Do not give into the usual answer because to someone with a brain it does not make sense. This is a question I would love for Neil Degrasse Tyson to answer.

Thanks everyone for your time and I hope to see valid responses soon.

As other posters have said, your premise is wrong, but I thought I would try and add a bit more information.

While most people think of the moon as being relatively close to the earth, it is more than 350,000 km away. That is nearly 30 times the diameter of the earth. What you're asking is for someone to take a picture of a flag from more than 25 times the distance from one side of the Earth to the other!

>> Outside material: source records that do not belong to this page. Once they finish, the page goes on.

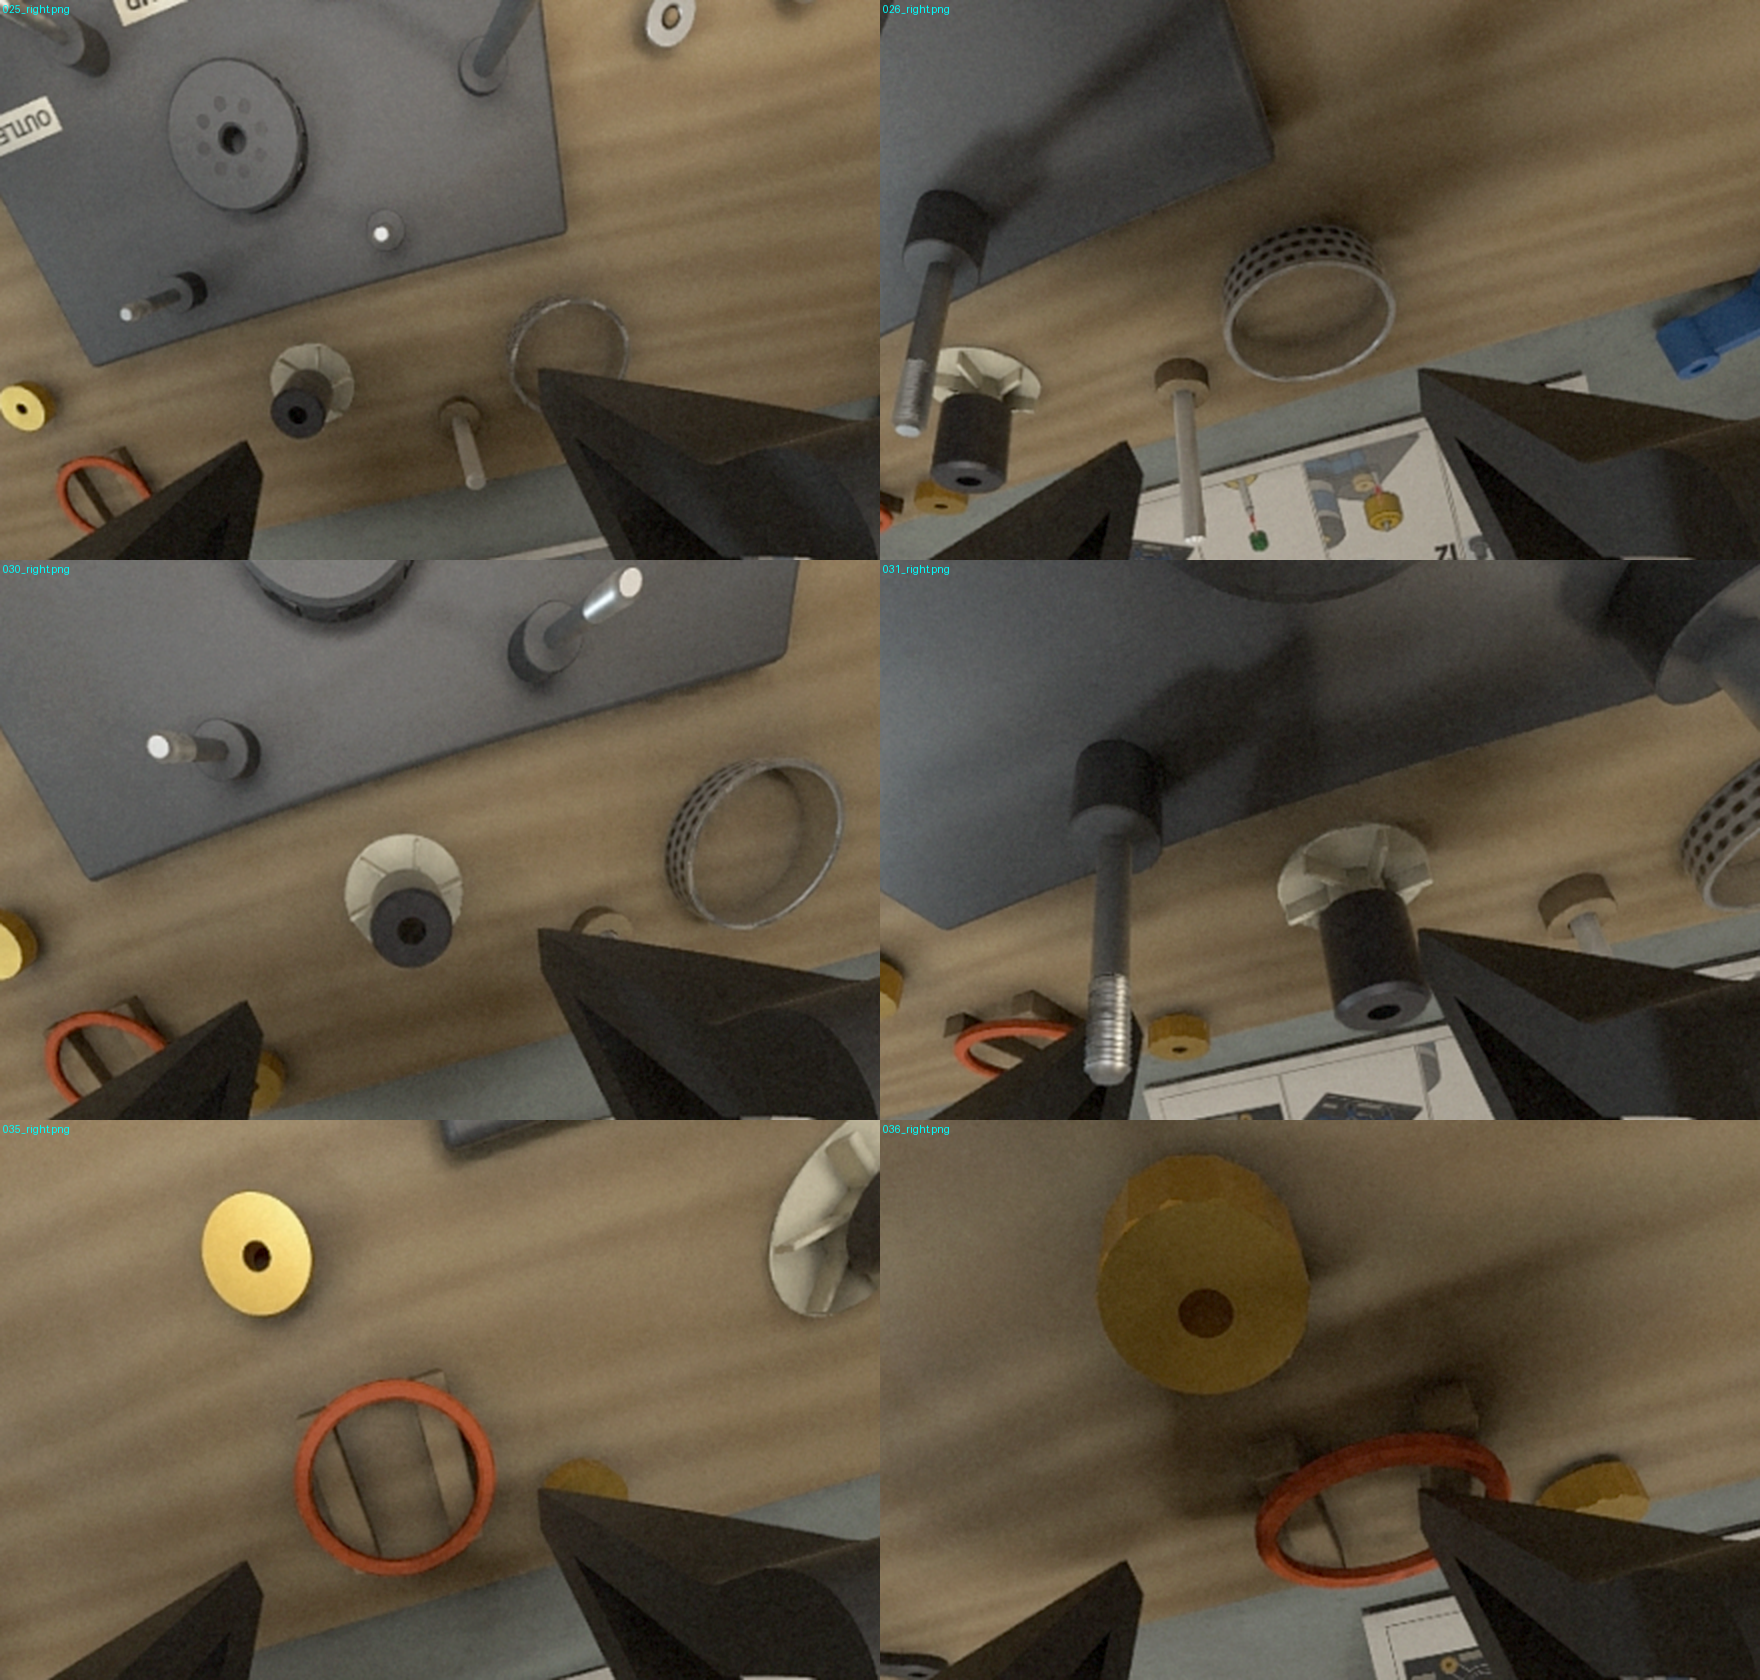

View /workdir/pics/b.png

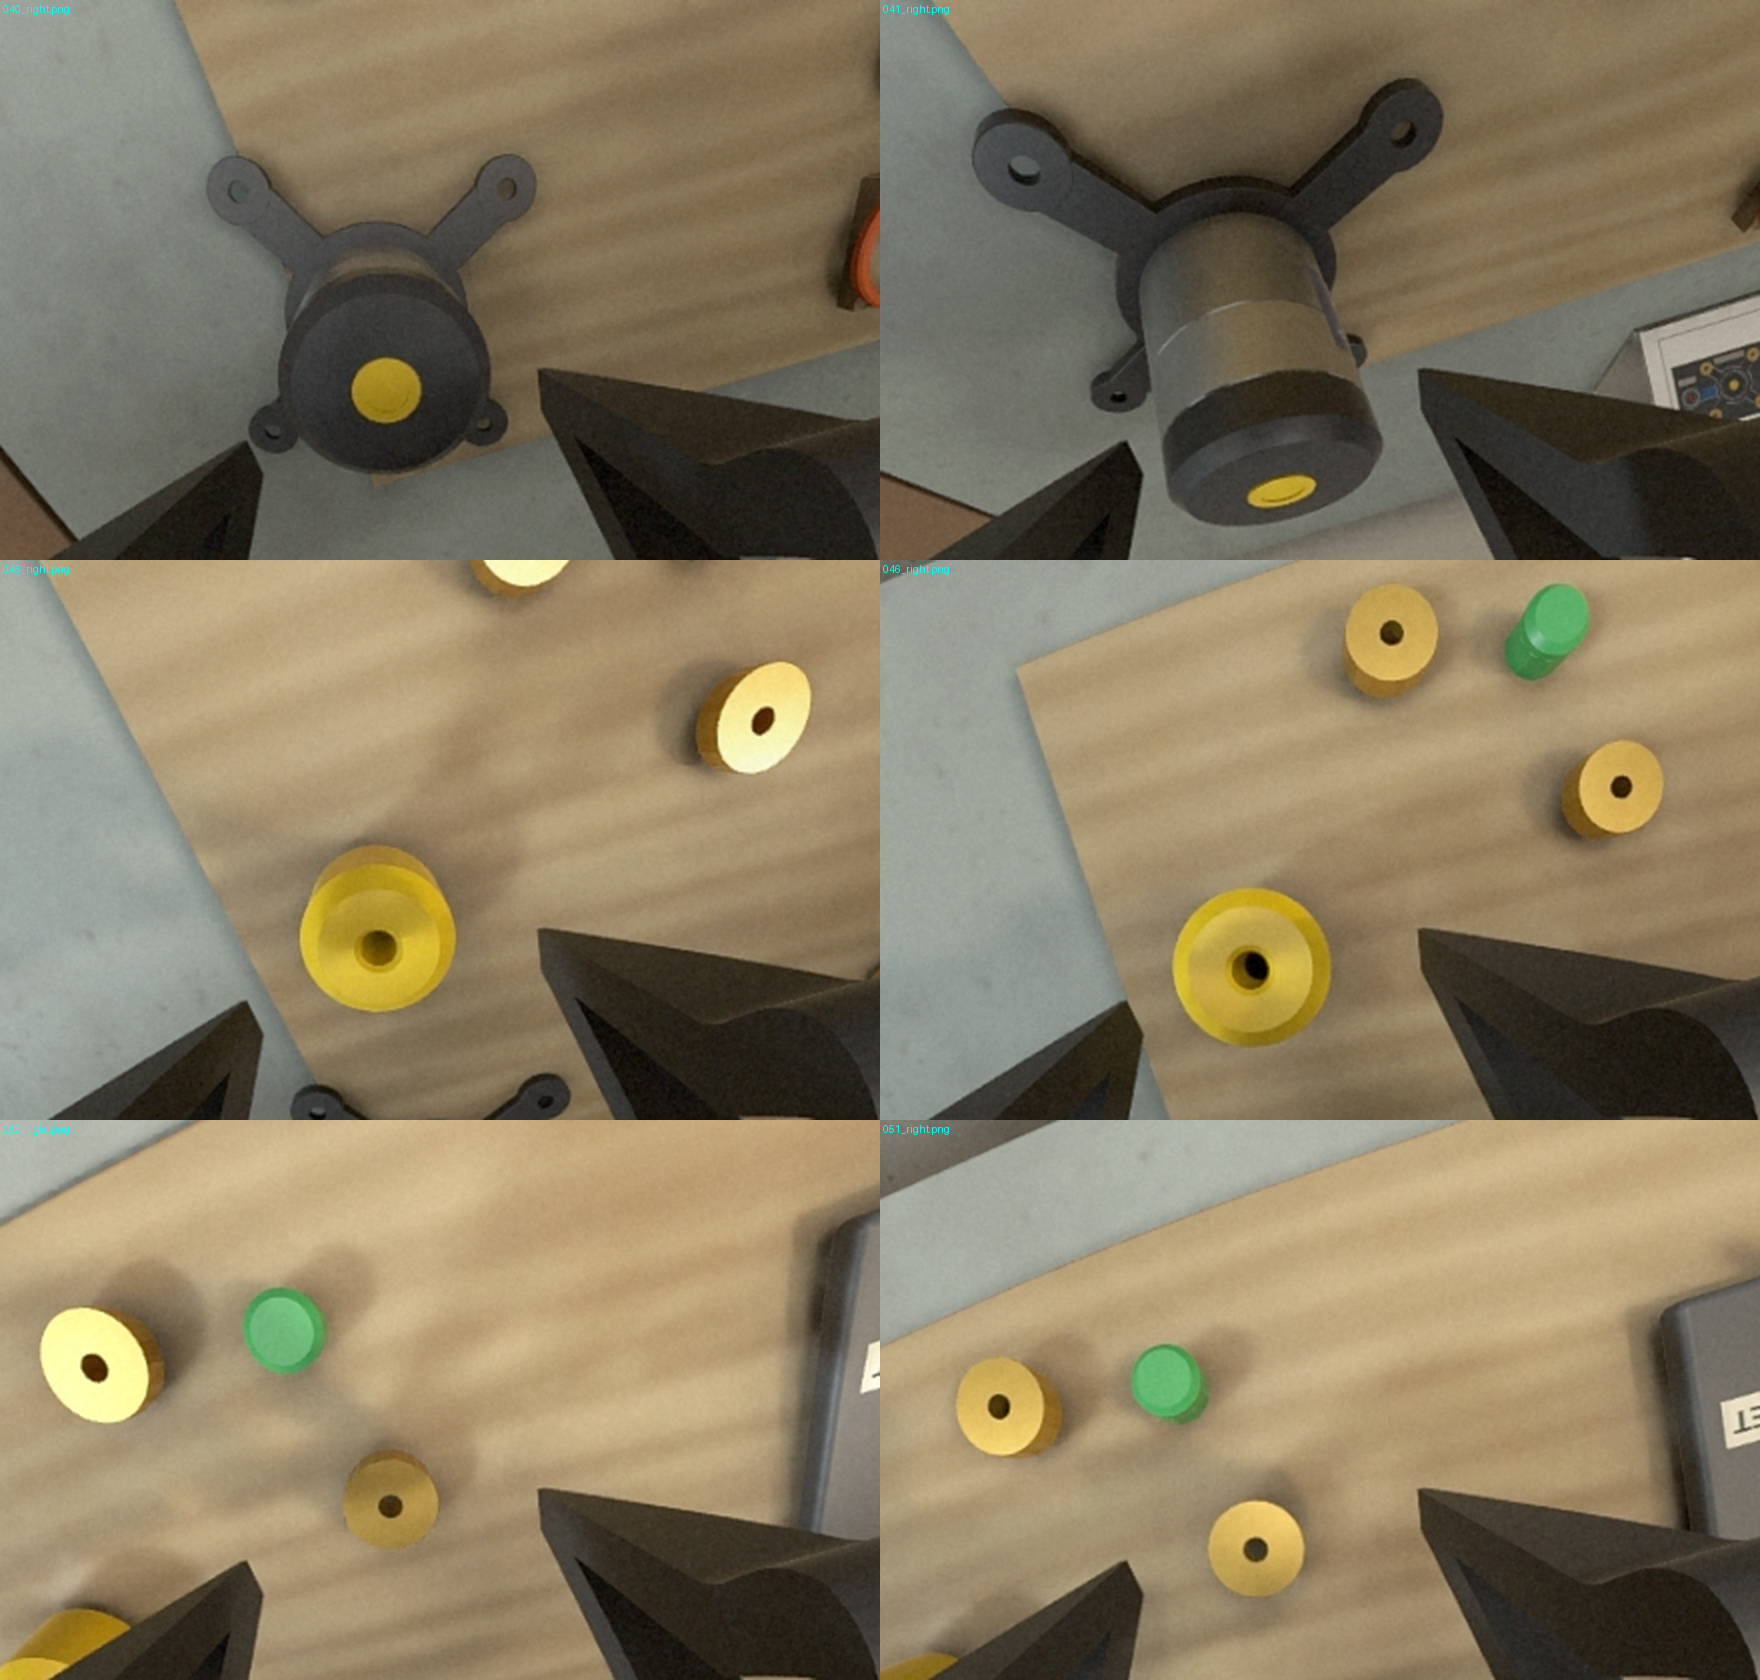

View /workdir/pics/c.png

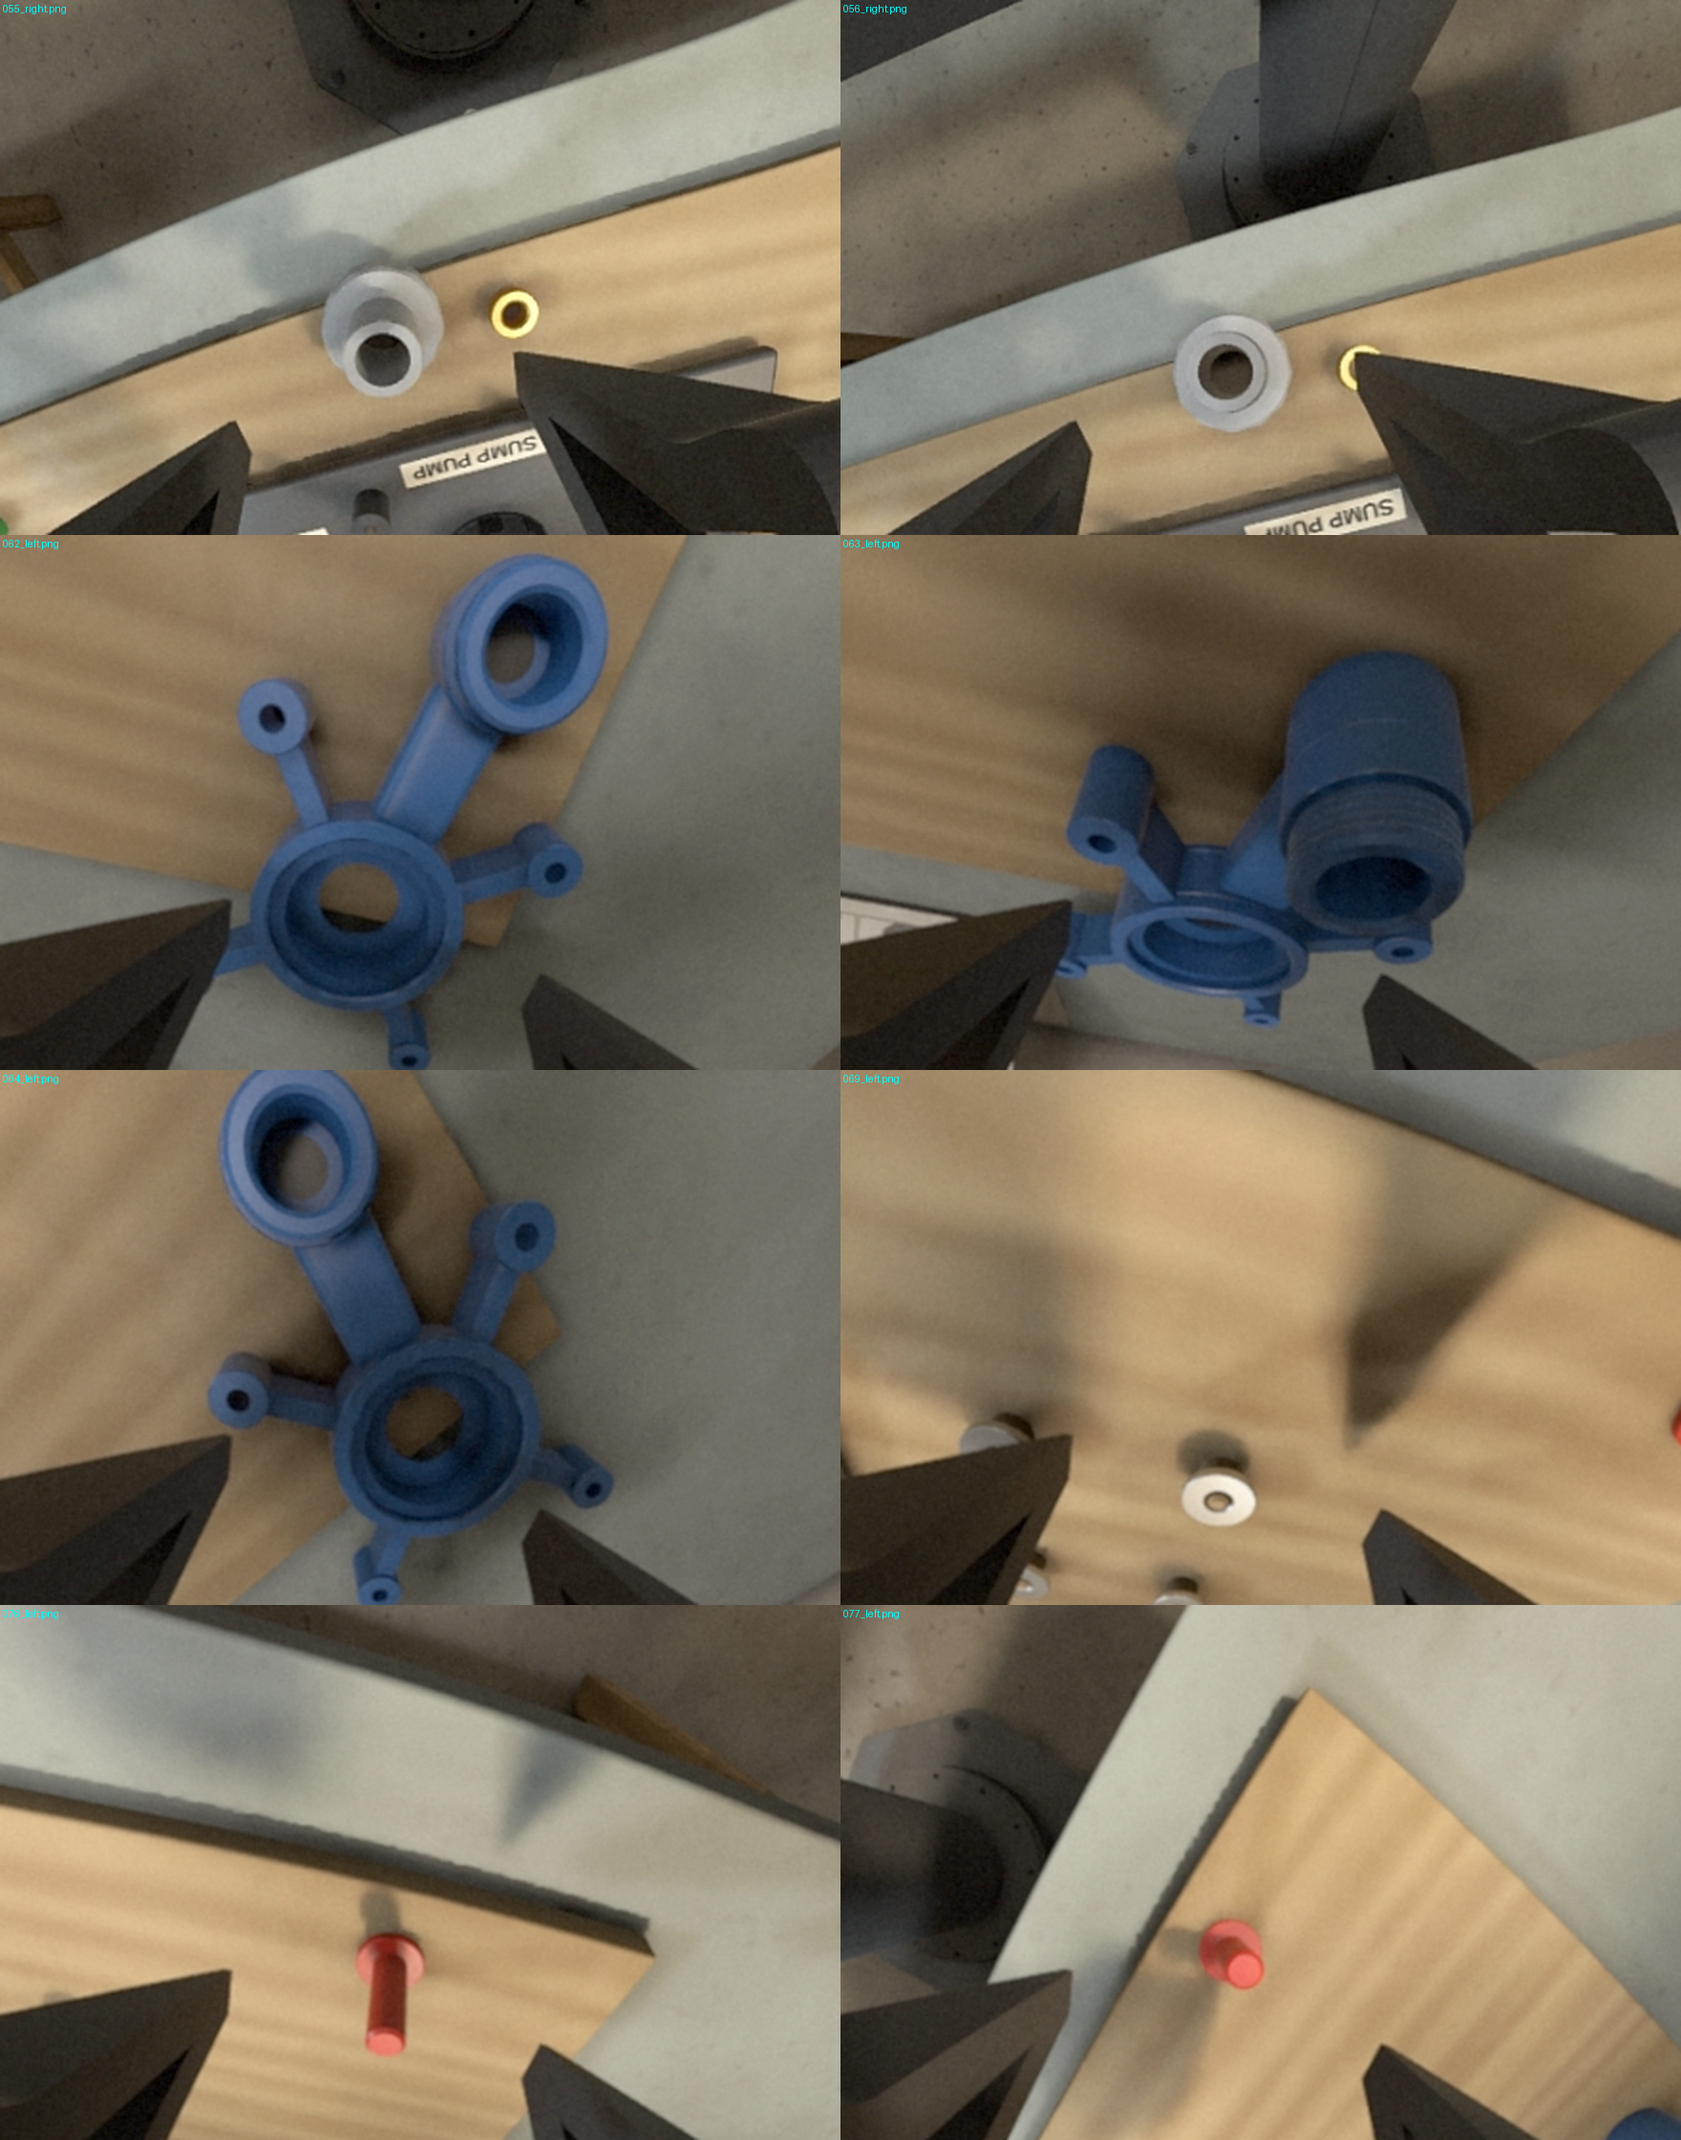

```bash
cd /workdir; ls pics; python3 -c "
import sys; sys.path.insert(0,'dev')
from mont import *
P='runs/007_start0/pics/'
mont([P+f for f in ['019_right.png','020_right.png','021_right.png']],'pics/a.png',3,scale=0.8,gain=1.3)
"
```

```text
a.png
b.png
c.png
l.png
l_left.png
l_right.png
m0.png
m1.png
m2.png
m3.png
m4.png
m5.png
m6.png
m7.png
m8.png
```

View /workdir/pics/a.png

When you say that we can 'see' planets light years away, they are not detected with incredibly zoomed in telescopes. The telescope most often referenced is Kepler, and as you can see on its wikipedia page:

Kepler's only instrument is a photometer that continually monitors the brightness of over 145,000 main sequence stars in a fixed field of view


In fact the field of view of Kepler is very wide indeed as you can see on this photo image:


So while we can detect planets many light years away, we can barely receive a few photons from them at best and we detect them through the dimming of their star (there are other techniques too numerous to go into)

In general, it would be possible to take a photograph of the flag etc if a mission were designed for that purpose. It would simply need to carry a very long focal length lens, which means it would have to be very heavy and the cost is going to be massive.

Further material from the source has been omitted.